Le gouvernement, contrairement à tout ce qu'il nous dit au sujet de la soi-disant démission du RCD de ses membres, continue de collaborer avec le parti, comme en témoignent les actes menés conjointement par les milices et les forces de l'ordre contre les manifestants et les participants au sit-in de la Casbah. Ce parti impliqué jusqu'au cou dans les crimes de Ben Ali et sa bande mafieuse, ainsi que ses milices qui n'abdiquent pas, qui sèment la terreur, saccagent, pillent et menacent de livrer le pays à une guerre civile constituent une autre tête de l'hydre à abattre. Cette tête doit impérativement tomber sans délai. Sans quoi adieu la révolution!
Et nous ne le dirons jamais assez: la révolution, les Tunisiens attachés à leurs valeurs patriotiques et civilisationnelles ne veulent pas d'effusion de sang. Ni piloris ni chasse aux sorcières. Jusqu'ici le peuple a consenti des martyrs dans ses rangs sans répandre la moindre goutte dans le camp opposé. Tant mieux pour une certaine image de marque qui fut constamment la nôtre et dont nous ne voulons pas nous défaire! Un peuple pacifique et tolérant, un pays au carrefour des civilisations, une Tunisie terre des hommes. Ce sont, entre autres, des traits identitaires qui font partie de notre fierté. Et nous ne souffrirons pas d'en immoler un seul au nom de la révolution.
Le capital de sympathie dont notre pays a bénéficié dans le monde entier à la faveur de cette magnifique révolution, nous sommes appelés à le préserver et le soutenir. Car il sera demain le garant de notre estime, aussi bien dans le bassin de la Méditerranée -notre environnement immédiat, que dans le reste du monde.
Continuons donc dans cette voie et ne cédons en aucun cas ni à la haine ni à la violence. Tous les citoyens, y compris les adhérants au RCD, sont tunisiens à part entière: leurs vies, leurs biens, leur dignité à tous sont sacrés au même titre que la révolution qui catalyse notre espoir.

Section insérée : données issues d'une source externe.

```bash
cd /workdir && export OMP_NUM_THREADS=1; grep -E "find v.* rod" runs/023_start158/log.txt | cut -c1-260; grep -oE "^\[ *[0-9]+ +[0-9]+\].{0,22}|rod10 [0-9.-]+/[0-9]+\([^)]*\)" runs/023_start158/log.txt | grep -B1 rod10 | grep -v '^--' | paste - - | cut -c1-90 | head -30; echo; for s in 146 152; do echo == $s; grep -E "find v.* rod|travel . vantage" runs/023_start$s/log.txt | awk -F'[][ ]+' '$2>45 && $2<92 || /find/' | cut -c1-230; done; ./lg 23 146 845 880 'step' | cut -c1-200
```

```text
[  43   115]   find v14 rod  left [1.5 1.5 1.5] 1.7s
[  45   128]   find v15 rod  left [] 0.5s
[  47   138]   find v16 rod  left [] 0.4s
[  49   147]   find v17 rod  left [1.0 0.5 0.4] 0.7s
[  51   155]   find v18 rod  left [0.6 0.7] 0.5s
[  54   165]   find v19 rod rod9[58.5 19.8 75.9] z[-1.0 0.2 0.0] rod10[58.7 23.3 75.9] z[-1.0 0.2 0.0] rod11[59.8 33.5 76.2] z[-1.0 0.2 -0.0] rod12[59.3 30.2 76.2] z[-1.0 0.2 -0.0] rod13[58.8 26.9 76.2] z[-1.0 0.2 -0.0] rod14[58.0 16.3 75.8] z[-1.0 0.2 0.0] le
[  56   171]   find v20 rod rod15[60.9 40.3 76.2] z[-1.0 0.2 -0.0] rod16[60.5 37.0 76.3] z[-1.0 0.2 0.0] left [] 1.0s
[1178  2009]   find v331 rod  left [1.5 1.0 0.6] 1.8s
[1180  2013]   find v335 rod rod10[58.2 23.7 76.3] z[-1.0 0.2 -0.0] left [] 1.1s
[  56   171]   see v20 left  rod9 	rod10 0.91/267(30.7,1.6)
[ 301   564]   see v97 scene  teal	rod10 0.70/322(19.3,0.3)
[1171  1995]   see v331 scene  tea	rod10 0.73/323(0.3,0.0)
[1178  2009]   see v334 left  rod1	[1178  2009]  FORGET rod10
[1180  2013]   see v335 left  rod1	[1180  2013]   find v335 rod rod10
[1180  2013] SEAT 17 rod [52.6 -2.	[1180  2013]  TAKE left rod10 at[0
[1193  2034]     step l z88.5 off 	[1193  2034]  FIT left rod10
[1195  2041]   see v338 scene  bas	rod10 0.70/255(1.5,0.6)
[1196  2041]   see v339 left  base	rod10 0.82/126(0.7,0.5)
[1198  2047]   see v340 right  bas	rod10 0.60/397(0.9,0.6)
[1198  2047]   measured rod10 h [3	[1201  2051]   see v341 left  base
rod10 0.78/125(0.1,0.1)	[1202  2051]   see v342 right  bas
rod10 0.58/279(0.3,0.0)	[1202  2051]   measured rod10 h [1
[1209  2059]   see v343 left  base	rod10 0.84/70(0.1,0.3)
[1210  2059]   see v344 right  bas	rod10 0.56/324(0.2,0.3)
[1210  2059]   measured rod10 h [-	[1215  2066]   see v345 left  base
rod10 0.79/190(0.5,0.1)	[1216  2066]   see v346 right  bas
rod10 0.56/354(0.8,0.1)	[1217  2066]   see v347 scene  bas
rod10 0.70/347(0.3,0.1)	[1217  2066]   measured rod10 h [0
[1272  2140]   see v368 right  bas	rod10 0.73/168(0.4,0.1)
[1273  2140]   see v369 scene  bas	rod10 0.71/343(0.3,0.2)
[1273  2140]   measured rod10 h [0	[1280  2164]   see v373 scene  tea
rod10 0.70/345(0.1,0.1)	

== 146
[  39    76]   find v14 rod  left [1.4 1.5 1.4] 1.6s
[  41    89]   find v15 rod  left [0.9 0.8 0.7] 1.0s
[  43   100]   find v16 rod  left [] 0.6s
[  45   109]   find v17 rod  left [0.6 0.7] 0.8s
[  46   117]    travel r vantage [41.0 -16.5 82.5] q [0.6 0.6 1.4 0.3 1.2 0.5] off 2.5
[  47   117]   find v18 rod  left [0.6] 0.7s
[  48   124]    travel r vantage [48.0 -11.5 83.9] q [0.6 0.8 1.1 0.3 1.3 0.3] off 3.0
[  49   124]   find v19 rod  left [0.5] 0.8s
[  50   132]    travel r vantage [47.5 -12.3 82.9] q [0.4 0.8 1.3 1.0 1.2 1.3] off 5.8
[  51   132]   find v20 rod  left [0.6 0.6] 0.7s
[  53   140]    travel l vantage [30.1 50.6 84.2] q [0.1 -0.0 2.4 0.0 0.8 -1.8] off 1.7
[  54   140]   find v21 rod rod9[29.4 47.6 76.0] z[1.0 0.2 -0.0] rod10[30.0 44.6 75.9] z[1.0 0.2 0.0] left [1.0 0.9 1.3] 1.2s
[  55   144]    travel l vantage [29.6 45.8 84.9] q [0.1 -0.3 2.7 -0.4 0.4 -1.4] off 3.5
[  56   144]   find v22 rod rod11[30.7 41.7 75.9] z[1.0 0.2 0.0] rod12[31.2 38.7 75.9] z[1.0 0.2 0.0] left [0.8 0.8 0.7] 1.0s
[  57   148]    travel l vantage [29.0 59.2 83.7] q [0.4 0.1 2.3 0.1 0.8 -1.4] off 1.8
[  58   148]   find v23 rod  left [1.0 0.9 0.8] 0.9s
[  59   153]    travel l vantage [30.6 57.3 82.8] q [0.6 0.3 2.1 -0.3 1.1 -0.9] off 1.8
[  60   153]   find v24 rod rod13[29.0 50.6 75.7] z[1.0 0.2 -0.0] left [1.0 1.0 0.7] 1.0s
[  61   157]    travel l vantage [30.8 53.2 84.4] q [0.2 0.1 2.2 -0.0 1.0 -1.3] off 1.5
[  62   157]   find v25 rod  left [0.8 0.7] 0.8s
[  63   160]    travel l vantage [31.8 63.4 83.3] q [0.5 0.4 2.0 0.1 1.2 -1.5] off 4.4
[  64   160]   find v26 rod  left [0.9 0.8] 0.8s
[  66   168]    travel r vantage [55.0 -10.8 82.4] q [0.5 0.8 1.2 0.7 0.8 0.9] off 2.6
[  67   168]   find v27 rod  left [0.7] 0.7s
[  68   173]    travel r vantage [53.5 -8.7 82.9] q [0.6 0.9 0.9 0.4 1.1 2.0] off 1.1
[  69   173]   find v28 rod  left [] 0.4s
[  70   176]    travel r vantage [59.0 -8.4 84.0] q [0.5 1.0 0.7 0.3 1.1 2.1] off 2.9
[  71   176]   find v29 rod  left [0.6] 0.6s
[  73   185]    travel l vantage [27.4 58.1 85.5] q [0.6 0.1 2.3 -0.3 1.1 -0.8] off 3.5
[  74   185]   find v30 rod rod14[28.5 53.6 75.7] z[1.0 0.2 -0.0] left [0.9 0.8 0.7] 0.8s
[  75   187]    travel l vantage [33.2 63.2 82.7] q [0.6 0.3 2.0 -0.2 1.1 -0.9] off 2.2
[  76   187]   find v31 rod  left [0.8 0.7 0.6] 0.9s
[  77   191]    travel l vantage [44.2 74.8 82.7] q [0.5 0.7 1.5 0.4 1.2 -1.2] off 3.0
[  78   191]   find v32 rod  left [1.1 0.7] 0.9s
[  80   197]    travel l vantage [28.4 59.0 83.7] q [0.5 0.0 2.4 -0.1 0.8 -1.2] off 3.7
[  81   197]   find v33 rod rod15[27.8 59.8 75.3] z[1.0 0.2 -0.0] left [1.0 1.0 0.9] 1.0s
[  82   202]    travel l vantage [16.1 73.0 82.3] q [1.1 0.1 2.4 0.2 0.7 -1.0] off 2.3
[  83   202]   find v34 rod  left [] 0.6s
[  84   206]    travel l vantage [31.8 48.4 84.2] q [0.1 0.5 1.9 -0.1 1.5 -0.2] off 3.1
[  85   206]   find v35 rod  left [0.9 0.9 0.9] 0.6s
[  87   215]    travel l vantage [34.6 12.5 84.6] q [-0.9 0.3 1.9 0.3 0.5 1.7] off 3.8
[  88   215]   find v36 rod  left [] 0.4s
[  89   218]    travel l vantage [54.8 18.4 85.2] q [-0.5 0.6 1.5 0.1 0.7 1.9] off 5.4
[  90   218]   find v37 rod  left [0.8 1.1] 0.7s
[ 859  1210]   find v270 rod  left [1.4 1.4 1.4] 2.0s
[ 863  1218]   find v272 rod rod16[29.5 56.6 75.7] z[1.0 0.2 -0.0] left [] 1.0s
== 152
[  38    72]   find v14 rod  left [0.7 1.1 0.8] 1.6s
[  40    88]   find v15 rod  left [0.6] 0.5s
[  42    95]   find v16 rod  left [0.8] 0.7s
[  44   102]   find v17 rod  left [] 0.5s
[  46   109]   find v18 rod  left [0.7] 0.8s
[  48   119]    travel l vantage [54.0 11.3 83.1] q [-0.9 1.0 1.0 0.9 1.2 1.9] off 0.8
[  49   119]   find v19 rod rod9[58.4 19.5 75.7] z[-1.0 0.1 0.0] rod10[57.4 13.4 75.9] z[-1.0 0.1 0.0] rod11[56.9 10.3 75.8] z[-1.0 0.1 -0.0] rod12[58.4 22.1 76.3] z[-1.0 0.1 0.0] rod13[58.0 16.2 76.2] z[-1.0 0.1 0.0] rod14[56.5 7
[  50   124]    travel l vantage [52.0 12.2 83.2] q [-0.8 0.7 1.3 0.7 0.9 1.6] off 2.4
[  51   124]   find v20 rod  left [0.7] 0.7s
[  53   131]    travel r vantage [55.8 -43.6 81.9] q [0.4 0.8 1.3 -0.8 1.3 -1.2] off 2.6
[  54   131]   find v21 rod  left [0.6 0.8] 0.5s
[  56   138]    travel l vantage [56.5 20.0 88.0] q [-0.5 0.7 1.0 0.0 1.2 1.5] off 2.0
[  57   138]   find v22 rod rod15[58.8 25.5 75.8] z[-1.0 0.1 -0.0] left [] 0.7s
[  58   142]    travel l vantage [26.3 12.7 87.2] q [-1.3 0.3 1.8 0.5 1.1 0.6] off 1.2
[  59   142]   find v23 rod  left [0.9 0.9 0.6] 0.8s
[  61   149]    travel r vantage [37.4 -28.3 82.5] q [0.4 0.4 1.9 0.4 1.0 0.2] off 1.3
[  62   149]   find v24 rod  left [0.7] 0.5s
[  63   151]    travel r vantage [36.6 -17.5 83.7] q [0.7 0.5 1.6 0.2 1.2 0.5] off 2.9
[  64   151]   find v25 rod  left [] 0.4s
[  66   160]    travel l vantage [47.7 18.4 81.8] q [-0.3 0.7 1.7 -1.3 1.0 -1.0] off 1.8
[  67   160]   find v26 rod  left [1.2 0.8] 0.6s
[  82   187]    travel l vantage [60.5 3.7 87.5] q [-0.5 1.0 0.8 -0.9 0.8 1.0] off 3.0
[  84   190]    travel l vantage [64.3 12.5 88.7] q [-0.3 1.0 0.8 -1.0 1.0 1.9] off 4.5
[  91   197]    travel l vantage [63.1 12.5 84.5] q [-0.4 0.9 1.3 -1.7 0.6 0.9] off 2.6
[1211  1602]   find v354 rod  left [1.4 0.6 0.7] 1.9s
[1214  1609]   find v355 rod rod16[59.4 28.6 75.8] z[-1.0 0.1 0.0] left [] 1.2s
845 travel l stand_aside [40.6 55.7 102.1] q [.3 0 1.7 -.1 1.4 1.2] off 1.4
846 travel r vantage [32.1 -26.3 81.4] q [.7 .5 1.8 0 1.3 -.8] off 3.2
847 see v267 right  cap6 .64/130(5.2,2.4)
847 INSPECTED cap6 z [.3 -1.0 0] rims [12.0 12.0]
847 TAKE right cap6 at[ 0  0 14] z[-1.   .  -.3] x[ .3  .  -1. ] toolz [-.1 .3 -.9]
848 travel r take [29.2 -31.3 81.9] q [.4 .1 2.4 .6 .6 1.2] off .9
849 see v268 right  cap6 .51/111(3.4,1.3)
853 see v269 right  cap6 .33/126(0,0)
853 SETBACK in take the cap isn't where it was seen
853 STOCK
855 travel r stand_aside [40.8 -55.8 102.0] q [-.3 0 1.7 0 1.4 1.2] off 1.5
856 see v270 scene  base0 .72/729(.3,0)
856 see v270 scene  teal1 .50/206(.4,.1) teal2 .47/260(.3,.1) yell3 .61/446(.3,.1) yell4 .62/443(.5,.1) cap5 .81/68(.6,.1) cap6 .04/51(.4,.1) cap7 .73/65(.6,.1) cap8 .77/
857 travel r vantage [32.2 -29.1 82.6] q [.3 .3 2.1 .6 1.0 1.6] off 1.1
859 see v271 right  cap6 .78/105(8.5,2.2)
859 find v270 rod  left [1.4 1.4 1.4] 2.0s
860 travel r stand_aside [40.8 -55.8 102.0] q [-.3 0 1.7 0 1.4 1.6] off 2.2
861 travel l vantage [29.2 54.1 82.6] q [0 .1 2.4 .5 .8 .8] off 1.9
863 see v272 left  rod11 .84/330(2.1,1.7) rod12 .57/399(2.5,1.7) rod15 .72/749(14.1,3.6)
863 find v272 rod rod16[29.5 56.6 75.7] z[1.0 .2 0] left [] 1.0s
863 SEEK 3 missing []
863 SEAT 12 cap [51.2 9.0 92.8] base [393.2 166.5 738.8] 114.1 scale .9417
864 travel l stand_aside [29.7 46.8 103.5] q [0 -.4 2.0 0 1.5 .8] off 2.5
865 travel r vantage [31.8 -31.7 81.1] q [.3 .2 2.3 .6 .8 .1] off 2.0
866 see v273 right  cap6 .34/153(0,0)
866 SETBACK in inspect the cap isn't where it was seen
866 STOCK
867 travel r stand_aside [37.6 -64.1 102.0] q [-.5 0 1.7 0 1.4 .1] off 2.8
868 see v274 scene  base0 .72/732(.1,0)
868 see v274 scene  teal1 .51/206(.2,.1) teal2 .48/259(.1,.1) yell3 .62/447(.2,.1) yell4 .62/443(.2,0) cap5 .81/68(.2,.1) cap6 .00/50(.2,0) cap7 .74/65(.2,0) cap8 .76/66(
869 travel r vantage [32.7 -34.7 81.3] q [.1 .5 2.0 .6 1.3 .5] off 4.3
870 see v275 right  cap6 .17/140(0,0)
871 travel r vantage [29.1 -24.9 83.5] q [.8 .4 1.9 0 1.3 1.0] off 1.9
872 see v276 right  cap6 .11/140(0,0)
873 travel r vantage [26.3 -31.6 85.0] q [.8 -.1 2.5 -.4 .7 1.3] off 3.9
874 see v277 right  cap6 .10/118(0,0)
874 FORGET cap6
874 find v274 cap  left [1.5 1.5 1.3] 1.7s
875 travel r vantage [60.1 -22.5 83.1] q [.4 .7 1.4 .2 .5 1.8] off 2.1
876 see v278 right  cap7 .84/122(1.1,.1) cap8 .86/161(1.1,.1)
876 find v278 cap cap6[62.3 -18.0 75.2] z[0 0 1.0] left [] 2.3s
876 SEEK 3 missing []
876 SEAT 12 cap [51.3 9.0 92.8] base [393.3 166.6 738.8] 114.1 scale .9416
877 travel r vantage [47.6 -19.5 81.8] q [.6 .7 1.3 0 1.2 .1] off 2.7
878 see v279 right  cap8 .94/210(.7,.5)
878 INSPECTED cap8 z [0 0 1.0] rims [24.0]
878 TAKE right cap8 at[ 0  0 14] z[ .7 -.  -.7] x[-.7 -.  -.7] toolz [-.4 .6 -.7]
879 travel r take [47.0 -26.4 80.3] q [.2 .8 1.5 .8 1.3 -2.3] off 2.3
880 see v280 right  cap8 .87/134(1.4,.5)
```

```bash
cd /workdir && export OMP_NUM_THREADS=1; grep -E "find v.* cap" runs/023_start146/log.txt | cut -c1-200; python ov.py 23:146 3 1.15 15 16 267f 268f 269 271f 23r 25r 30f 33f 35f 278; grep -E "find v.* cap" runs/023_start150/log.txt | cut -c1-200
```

C'est dire que la dissolution du RCD que nous devons réclamer et réaliser sans concession aucune ne signifie pas guerre contre les rcédistes. S'il y a des criminels dans ce parti, et il y en a incontestablement, il n'appartient à aucun citoyen de s'ériger en juge, ni en son propre nom ni au nom du pays, pour faire justice lui-même. Seuls les tribunaux compétents sont habilités le moment venu à juger les justiciables. Et quoi qu'il en soit, nous qui avons tant souffert de l'arbitraire et de l'oppression sous Ben Ali ne pouvons admettre que d'autres tunisiens, parce que différents et politiquement d'un autre bord, subissent les mêmes torts dans la Tunisie nouvelle. Tout accusé est présumé innocent jusqu'à preuve de sa culpabilité: voilà un principe de droit universel duquel nous ne devons jamais nous écarter.